The OpenAPI 3.x parameter styles are convenient but each has at least one sharp edge. The list below documents behaviors that surprise users and the cases where round-tripping is not possible in principle.

Encoding

  • Query and path values are percent-encoded. Reserved characters (&, =, #, ?, etc.) and non-ASCII bytes are escaped via url.QueryEscape / url.PathEscape. Spaces in query values are encoded as + (form-urlencoded convention), matching url.Values.Encode().
  • Header values are passed through raw. Per RFC 7230 §3.2.6, header field values may contain visible ASCII plus space/tab; bytes ≥ 0x80 are obs-text and explicitly marked obsolete in RFC 9110. There is no generally-agreed mechanism for transporting non-ASCII text in arbitrary header values (RFC 8187 covers only header parameters like Content-Disposition filename*=). If your spec puts non-ASCII or control characters into a header parameter, the wire format is RFC-noncompliant and proxies may strip or reject the request.
  • Cookie values are passed through raw. Per RFC 6265 §4.1.1, cookie values may not contain CTL, whitespace, ", ,, ;, \, or any byte ≥ 0x80. Most cookie libraries URL-encode by convention, but this package does not — if your spec puts spaces or non-ASCII into a cookie parameter, the value will not be RFC 6265-conformant.
  • Map keys are percent-encoded for deepObject only. For simple, label, matrix, and form styles, map keys are emitted raw. If your map keys are non-ASCII or contain URL-reserved characters, the wire representation will not be encoded.
  • allowReserved (StyleParamOptions.AllowReserved) is a query-only option per the OpenAPI 3.x spec, and only applies to values, not parameter names or map keys.

deepObject

  • Bracket notation is structural, not data. MarshalDeepObject percent-encodes literal [ and ] inside values and map keys as %5B / %5D on the wire. However, once a server calls url.ParseQuery, those escapes are decoded back to [ and ] — at which point a key like p[a[b]] is ambiguous between {p: {a: {b: ...}}} and {p: {"a[b]": ...}}. UnmarshalDeepObject cannot distinguish these cases and adopts the same greedy left-to-right parse used by qs (Node), Rails Rack::Utils.parse_nested_query, and similar libraries: every unescaped [ opens a new nesting level. Literal [ and ] inside map keys cannot be round-tripped. Use a different separator in user-supplied keys if this matters to you.
  • OpenAPI 3.x defines deepObject only for object schemas. This package extends it to maps and arrays for convenience (arrays are numerically indexed: p[0], p[1], …), but other tooling may not accept that wire form.
  • deepObject requires explode: true. Non-exploded deepObject has no well-defined wire format; an error is returned.

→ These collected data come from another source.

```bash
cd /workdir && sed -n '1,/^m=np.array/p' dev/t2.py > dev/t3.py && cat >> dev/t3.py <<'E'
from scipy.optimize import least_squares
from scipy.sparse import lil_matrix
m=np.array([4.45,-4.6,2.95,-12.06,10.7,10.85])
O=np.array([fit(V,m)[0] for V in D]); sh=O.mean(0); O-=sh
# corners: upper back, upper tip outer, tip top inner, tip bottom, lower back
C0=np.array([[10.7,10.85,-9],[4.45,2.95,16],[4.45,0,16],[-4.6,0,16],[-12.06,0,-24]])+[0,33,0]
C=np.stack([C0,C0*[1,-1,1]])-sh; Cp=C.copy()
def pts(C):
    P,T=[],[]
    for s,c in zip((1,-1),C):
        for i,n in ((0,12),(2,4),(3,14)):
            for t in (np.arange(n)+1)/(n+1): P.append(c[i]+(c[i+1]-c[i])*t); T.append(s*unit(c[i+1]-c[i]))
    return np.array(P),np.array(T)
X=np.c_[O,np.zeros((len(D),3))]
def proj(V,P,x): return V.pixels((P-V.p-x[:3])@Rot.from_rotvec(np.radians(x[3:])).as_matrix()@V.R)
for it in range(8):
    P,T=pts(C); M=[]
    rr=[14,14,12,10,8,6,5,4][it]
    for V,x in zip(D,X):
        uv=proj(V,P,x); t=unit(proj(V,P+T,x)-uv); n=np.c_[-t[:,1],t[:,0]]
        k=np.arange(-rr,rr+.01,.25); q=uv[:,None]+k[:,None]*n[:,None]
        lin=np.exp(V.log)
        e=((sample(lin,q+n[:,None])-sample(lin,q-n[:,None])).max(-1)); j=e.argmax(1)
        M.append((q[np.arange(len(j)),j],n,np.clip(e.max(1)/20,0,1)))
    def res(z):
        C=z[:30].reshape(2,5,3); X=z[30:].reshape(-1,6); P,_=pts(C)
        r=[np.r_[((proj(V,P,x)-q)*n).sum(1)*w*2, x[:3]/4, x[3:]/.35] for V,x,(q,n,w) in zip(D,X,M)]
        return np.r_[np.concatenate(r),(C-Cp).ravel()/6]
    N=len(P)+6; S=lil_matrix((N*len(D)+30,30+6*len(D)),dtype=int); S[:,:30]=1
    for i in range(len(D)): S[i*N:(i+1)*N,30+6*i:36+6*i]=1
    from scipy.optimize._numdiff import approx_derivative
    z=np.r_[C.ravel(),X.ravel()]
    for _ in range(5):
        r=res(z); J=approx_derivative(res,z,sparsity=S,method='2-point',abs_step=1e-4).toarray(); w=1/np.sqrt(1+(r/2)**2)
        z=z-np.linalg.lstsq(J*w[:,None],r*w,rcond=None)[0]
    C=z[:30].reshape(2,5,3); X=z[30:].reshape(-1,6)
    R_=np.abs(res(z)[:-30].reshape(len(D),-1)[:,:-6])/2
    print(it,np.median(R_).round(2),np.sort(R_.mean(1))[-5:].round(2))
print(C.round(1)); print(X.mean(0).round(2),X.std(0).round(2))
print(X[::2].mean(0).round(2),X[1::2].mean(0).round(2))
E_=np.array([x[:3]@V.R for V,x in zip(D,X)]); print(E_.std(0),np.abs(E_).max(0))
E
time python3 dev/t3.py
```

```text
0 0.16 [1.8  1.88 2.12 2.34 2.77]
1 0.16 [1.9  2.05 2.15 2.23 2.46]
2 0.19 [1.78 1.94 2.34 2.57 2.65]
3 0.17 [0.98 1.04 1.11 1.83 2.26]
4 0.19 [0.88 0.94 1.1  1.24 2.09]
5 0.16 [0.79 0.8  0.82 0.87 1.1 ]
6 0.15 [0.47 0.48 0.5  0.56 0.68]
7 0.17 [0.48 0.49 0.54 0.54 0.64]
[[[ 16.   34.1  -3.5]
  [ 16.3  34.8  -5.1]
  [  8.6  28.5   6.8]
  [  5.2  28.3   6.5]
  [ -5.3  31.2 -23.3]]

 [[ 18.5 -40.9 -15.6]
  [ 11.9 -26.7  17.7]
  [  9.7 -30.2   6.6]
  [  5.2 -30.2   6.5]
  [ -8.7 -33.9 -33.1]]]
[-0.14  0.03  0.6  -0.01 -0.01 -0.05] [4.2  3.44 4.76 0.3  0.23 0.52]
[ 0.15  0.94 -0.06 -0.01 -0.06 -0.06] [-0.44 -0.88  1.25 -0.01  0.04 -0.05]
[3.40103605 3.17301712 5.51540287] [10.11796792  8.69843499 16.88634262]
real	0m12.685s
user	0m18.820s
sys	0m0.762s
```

spaceDelimited / pipeDelimited

  • Array-only. Per the OpenAPI spec, these styles only apply to arrays of primitives. Passing a primitive or object returns an error.
  • Exploded form degenerates to form. When explode: true, the separator becomes & (not space or pipe), so the output is byte-identical to form exploded. The space/pipe separator only takes effect when explode: false. This is per the OpenAPI spec, but it surprises many users.
  • Unexploded spaceDelimited is RFC-fragile. Literal spaces in a query string are tolerated by most parsers but are not RFC 3986- conformant; + would be the form-urlencoded canonical form for space, but spaceDelimited is defined to use literal %20-equivalent space (the value bytes themselves are then encoded normally).

Type-conversion edge cases

  • null in a struct field marshals to the literal string "null" in deepObject output. There is no distinct OpenAPI representation for absent vs. JSON-null in query parameters.
  • time.Time and types.Date are formatted via RFC 3339 and 2006-01-02 respectively when used as primitives in any style. If you want a different format, wrap the field in a type that implements encoding.TextMarshaler.
  • types.UUID stringifies to the canonical hyphenated 36-character form; query/path location escaping is a no-op (UUIDs are in the unreserved set).
  • json.Marshaler is consulted for structs, then the result is re-decoded with UseNumber() and re-styled. Numbers therefore retain their original precision, but the round-trip through JSON means struct field tags are honored (not raw Go field names).